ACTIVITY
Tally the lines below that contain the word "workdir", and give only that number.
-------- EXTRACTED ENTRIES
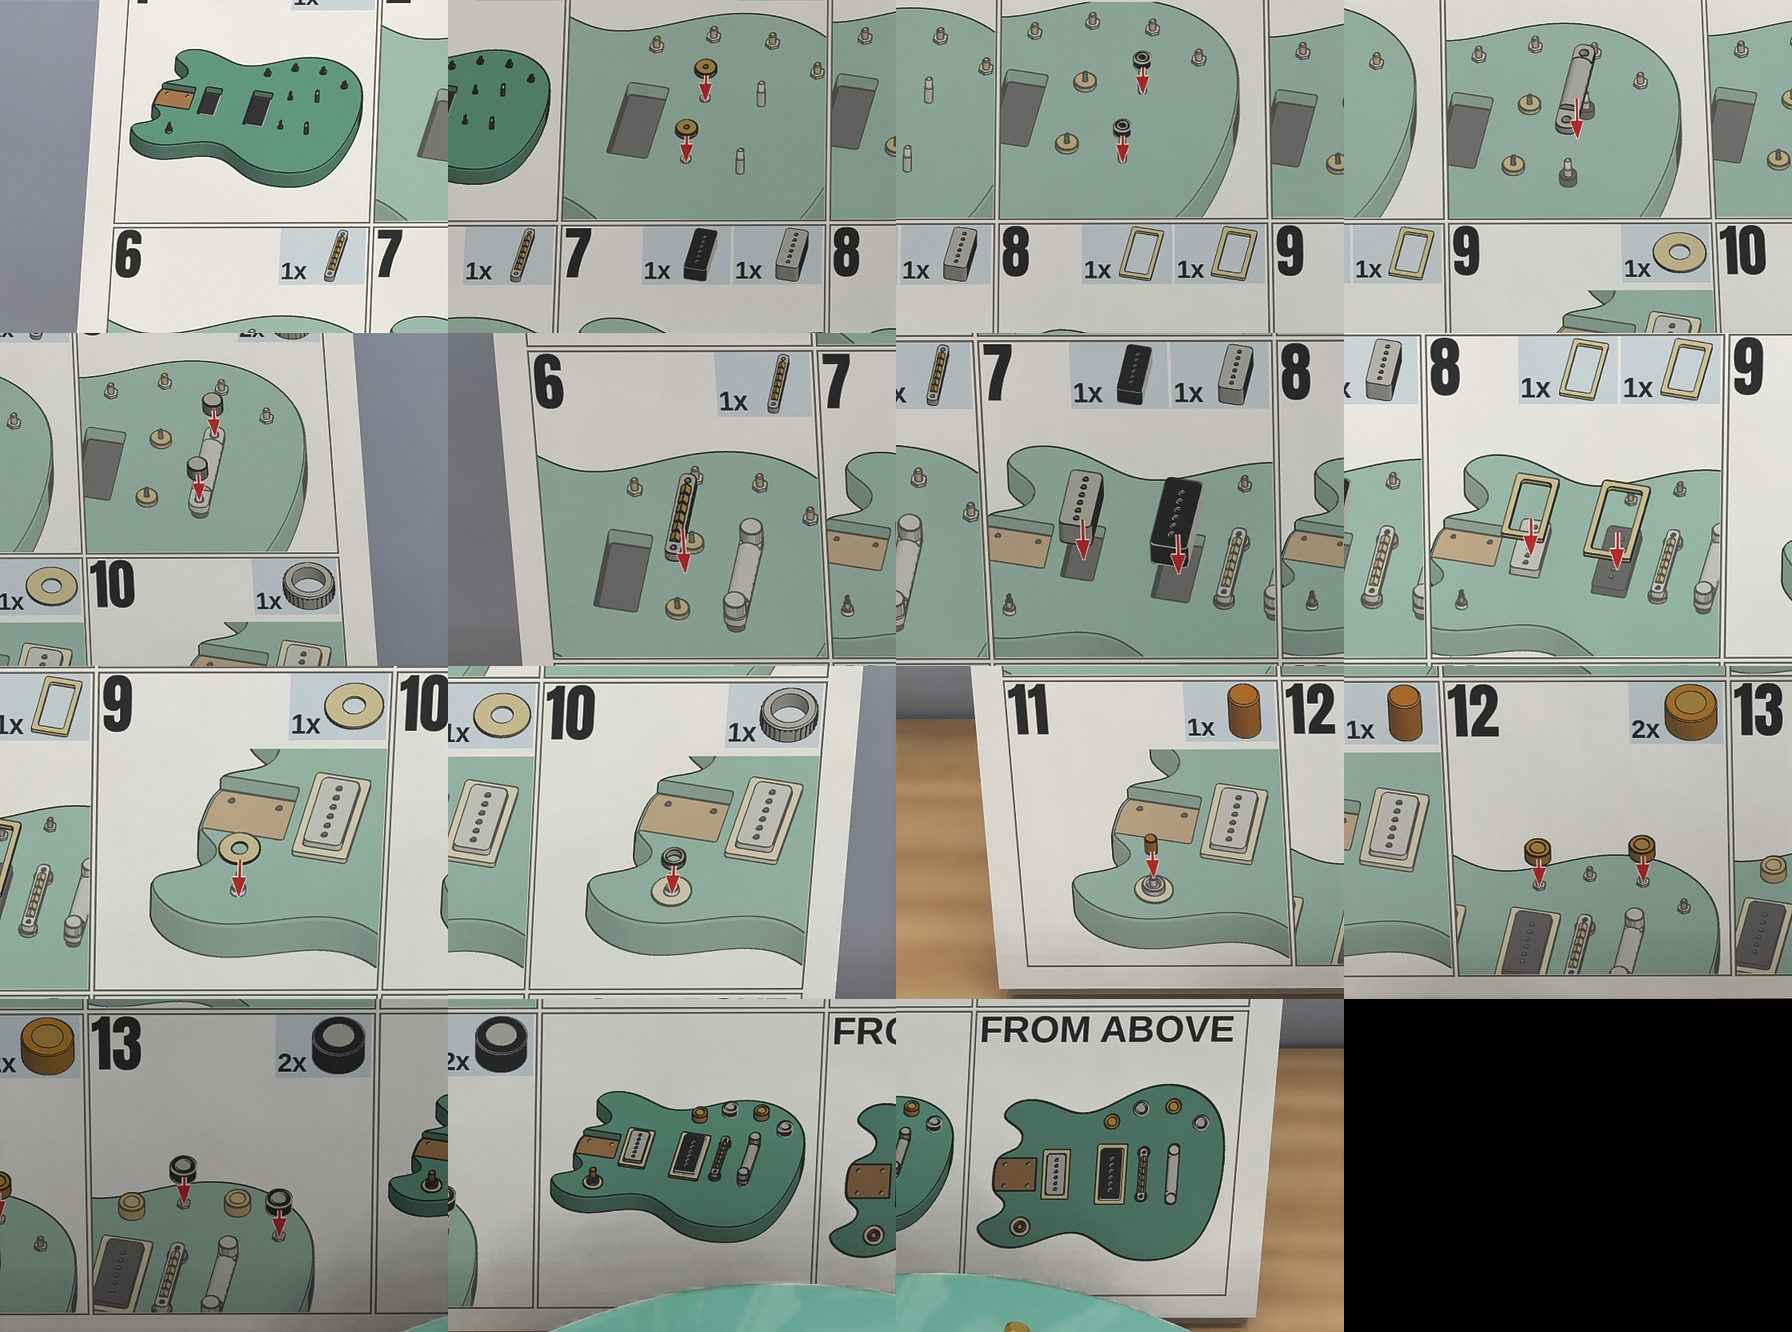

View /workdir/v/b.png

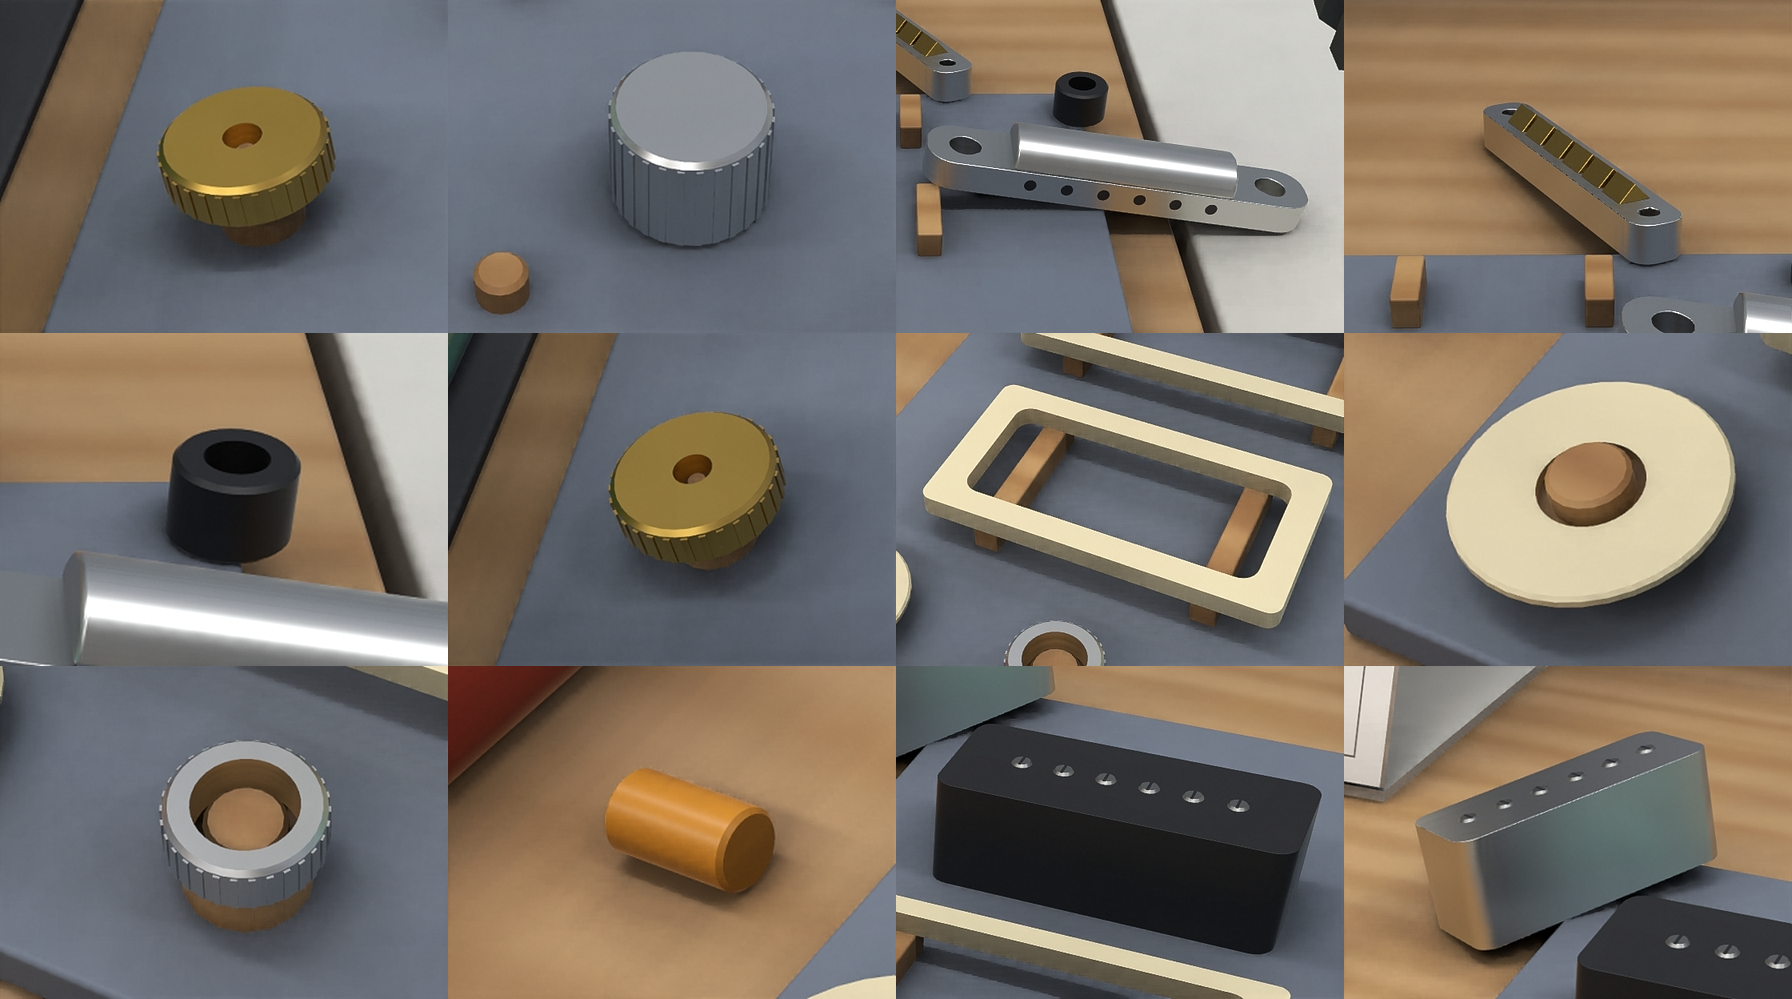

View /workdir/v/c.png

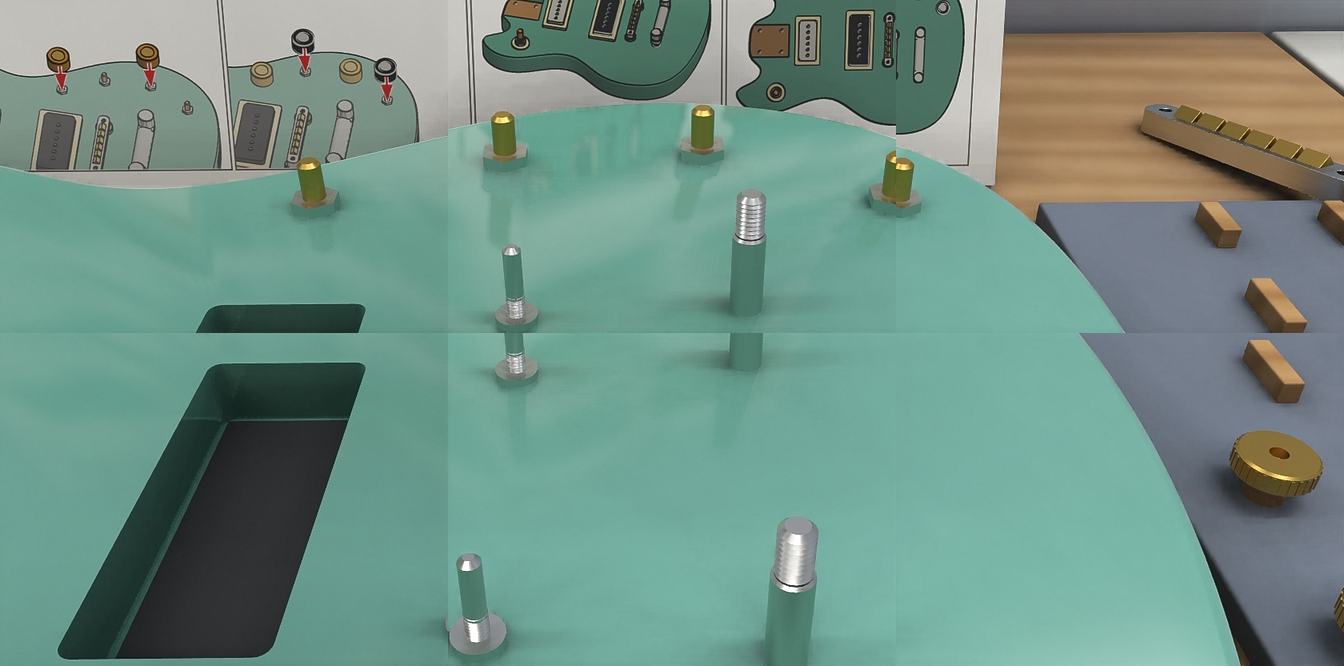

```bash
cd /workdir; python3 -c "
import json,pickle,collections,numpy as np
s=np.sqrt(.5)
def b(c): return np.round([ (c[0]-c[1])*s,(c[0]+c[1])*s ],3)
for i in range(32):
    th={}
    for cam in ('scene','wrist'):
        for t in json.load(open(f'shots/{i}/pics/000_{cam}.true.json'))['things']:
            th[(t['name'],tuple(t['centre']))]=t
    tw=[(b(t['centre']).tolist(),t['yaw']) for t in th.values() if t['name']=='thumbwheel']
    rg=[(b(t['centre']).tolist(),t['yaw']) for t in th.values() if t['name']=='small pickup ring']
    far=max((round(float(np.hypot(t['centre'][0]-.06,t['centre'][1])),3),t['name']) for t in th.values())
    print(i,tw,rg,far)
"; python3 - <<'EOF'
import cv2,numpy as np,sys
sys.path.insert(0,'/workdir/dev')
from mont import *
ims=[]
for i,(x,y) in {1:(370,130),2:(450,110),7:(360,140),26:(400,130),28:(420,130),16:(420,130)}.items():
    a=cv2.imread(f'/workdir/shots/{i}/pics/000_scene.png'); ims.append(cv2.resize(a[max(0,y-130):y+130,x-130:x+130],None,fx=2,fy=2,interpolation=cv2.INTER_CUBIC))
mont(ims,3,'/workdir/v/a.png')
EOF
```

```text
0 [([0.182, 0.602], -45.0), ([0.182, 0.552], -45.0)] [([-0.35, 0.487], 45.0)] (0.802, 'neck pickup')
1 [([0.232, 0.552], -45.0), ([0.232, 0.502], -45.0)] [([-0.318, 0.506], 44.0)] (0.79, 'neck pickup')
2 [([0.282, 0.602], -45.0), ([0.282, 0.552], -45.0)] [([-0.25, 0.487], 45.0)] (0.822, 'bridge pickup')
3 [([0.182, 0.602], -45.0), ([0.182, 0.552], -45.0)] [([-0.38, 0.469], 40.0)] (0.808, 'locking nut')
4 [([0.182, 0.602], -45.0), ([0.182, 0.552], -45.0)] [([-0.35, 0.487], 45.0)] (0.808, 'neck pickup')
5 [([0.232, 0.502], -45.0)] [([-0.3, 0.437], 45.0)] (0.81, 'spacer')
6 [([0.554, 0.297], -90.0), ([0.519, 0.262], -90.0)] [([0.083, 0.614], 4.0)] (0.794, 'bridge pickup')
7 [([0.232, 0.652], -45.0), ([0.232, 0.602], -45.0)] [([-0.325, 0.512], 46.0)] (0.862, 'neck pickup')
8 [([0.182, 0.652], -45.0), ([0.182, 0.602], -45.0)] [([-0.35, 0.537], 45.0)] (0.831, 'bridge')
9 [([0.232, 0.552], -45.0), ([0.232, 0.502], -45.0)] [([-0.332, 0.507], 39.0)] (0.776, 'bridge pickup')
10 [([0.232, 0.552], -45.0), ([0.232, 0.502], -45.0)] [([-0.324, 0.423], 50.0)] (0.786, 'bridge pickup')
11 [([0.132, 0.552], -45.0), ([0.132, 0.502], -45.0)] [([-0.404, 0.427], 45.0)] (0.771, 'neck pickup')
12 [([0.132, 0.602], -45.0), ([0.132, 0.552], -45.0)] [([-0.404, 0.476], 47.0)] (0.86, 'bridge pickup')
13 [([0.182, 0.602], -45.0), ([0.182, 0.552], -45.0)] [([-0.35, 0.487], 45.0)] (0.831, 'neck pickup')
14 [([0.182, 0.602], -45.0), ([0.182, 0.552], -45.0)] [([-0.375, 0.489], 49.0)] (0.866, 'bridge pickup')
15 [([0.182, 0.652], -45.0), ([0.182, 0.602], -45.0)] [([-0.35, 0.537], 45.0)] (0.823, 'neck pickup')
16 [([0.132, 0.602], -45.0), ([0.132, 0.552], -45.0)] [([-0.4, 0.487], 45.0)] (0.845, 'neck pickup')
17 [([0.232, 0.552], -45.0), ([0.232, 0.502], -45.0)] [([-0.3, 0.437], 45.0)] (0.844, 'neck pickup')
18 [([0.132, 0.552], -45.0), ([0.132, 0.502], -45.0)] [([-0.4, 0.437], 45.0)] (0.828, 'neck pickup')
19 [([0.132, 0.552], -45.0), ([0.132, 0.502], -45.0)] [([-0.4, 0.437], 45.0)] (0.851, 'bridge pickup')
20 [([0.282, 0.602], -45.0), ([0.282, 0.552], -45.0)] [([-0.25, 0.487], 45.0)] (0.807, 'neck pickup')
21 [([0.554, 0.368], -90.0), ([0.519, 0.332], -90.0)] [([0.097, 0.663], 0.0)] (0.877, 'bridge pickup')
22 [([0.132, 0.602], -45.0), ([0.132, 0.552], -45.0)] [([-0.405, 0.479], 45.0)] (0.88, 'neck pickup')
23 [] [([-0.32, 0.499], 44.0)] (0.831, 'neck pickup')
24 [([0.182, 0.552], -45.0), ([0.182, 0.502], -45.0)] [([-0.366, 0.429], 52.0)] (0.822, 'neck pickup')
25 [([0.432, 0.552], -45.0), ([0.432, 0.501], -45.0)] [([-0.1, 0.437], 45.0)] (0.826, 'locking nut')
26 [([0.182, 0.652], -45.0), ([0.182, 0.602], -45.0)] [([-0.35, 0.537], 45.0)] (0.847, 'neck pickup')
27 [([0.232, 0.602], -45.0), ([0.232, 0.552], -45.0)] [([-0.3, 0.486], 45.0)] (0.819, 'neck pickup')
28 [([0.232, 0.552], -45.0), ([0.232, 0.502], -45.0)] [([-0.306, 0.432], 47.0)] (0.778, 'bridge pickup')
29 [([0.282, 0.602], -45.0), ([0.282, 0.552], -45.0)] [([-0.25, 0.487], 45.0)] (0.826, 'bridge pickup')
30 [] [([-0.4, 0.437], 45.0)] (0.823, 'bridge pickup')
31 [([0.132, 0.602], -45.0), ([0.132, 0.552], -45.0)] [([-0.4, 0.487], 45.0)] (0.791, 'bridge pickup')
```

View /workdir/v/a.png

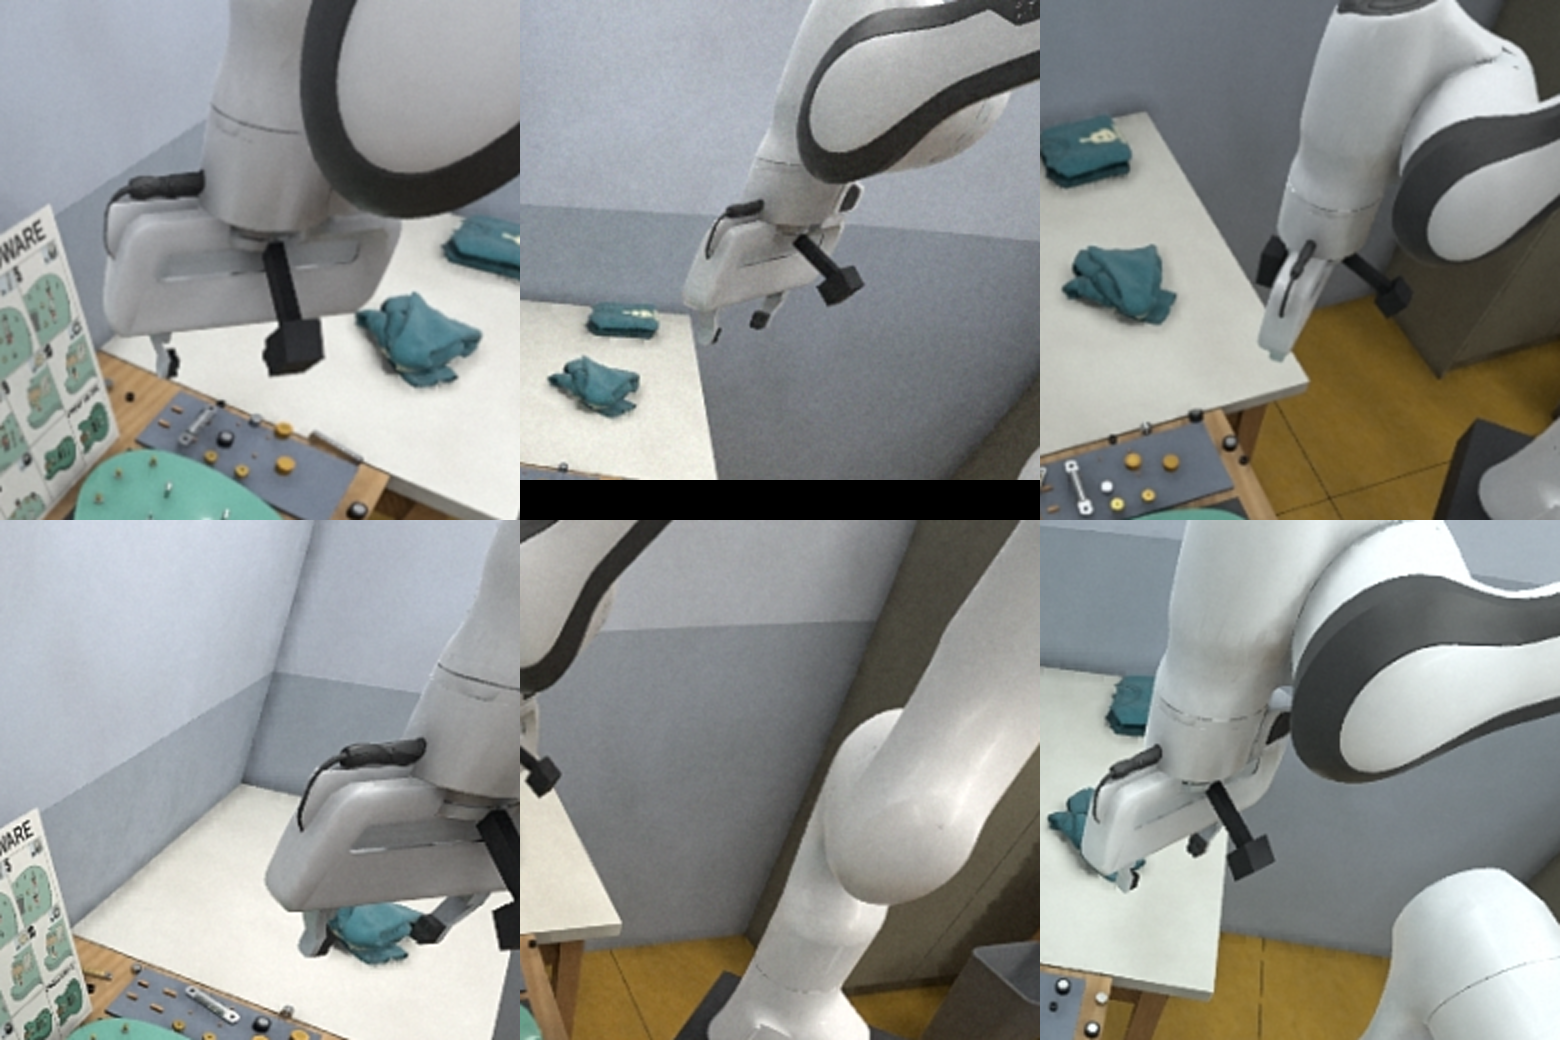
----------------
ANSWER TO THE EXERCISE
7